A recent visit to Johannesburg highlighted to me the immense potential of Africa as a global powerhouse – a young, vibrant continent with a bright future.
So what is holding it back? A continuing discussion during my stay was the viability of the Africa Continental Free Trade Area and what is needed to get it off the ground. The numbers are indeed impressive. Africa represents a current market of 1.2 billion consumers, rising to almost 1.7bn by 2030 with a combined GDP of US$2.5 trillion. Imagine the potential of unlocking free trade and tourism across the continent.
Yet the program appears to be mired in some fundamental challenges. During the inaugural African Continental Free Trade Area Business Forum in Cape Town in April, one businessman attending the conference highlighted to African Business magazine that today, it is easier to get mobile phones from China to Africa than to move a few bags of maize across an African border post.
Striking a balance
Therein lies the rub: For a free trade area to work, governments need to balance the need to protect their countries from trafficking, terrorism, pandemics, and crime while making it easier to move people and goods across their borders.
The good news is that proven digital border management technology and emerging digital identities put Africa in pole position to lead the way. A key advantage for Africa is that it faces fewer legacy challenges in the digital space and in many ways, it can move faster. But the digital transformation of borders will be inevitable if the continent is to achieve its ambition.
Airlines and airports understand the potential of digitalizing border processes. At the coal face of international travel, the industry has long recognized the need for digital immigration processes. The challenges of COVID have only served to accelerate that trend. For example, SITA’s 2022 Air Transport IT Insights showed that 75% of airline executives will invest in passenger biometric identity solutions by 2025. This means passengers will be identified by a simple facial scan, making the identification process fast and secure.

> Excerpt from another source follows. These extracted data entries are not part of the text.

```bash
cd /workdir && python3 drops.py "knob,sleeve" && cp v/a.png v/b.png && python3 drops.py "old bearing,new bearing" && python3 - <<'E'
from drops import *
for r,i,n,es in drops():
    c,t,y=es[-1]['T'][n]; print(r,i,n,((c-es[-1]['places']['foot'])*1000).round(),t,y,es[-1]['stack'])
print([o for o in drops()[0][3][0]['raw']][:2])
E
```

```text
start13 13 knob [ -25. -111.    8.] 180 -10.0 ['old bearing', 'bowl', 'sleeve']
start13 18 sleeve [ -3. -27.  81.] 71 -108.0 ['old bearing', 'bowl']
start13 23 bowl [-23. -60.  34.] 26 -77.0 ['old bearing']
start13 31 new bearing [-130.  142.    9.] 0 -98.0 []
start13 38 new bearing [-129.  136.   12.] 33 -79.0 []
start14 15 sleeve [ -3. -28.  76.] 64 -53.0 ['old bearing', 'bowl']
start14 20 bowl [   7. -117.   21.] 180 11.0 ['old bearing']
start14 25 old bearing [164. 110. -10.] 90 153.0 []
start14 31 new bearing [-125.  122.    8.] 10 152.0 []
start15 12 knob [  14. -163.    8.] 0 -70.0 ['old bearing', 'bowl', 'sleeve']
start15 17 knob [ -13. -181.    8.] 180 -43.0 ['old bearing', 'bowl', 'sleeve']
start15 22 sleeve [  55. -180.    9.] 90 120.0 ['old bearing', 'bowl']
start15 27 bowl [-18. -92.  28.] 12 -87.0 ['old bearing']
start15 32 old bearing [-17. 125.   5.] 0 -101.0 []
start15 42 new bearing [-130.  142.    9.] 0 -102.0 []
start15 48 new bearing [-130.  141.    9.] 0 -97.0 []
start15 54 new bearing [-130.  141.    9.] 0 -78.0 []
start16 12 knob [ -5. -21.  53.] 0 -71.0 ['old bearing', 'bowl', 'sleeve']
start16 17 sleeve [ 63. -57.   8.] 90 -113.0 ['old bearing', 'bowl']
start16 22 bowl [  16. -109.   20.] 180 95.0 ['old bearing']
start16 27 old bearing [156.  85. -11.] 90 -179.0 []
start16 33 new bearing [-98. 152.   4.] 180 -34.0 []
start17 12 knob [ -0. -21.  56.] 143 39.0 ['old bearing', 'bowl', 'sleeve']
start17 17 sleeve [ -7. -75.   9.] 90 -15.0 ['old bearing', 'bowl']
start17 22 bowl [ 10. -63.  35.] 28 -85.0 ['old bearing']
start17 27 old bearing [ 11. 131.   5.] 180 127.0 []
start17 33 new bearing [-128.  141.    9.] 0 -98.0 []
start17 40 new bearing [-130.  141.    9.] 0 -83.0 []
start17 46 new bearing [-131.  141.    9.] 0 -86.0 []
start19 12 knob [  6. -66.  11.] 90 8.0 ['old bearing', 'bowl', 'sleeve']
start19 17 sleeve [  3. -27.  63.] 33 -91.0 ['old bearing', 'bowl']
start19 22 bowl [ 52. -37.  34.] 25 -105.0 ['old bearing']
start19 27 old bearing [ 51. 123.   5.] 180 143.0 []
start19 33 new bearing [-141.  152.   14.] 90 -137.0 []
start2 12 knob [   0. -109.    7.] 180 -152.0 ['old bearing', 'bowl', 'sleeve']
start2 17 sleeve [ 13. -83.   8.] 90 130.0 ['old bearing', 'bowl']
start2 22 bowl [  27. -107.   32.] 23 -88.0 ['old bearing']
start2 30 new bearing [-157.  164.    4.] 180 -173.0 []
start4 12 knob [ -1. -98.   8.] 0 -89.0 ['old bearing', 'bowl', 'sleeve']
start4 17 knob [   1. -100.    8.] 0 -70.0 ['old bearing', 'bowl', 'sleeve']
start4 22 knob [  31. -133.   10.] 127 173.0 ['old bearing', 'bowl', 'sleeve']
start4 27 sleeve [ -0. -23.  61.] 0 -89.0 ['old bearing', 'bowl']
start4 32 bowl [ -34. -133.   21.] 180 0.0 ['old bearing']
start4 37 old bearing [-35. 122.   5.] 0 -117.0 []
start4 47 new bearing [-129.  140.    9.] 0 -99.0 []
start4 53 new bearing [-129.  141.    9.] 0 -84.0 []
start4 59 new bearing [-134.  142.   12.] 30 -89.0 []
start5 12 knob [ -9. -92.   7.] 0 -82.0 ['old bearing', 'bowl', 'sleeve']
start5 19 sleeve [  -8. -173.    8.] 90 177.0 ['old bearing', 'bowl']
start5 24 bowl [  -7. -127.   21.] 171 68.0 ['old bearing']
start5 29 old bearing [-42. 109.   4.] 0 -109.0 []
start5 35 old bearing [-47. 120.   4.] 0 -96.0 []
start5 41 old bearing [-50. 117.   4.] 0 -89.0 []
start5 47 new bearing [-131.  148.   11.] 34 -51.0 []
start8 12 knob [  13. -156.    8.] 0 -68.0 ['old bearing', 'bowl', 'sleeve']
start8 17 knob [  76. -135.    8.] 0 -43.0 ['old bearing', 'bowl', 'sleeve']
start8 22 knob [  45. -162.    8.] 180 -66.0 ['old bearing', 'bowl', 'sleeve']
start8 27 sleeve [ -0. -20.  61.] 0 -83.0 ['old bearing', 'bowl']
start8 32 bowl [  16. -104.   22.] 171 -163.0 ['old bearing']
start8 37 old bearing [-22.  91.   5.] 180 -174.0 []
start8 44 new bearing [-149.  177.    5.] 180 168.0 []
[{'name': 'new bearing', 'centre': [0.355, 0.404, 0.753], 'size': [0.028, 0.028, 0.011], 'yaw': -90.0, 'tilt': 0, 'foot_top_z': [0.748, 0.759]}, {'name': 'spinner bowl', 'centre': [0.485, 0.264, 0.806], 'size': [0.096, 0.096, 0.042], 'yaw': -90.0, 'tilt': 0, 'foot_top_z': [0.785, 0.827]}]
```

However, it can’t be done by one industry in isolation. It needs government and broader industry support.
This week, SITA will join a number of government officials from across the continent in Johannesburg – including South Africa’s own Home Affairs Department – to continue discussing how we can digitalize borders at the International Border Management and Technologies Association (IBMATA) Summit Africa 2023.
SITA is leading the way
AT SITA, we have been at the forefront of this push. Over the past 30 years, SITA has helped 70 governments – including South Africa and Egypt – make their border crossings faster and more secure. We have helped governments digitalize key immigration processes so that they can be completed ahead of travel. This helps governments complete the assessment of who enters their country long before they arrive. Travelers, on the other hand, only have to complete a simple check on arrival.
The benefit of this approach has been shown to work time and again, particularly at big sporting events such as the World Cup. We helped South Africa in 2010, Brazil in 2014, and Qatar in 2022 to manage the vast influx of visitors.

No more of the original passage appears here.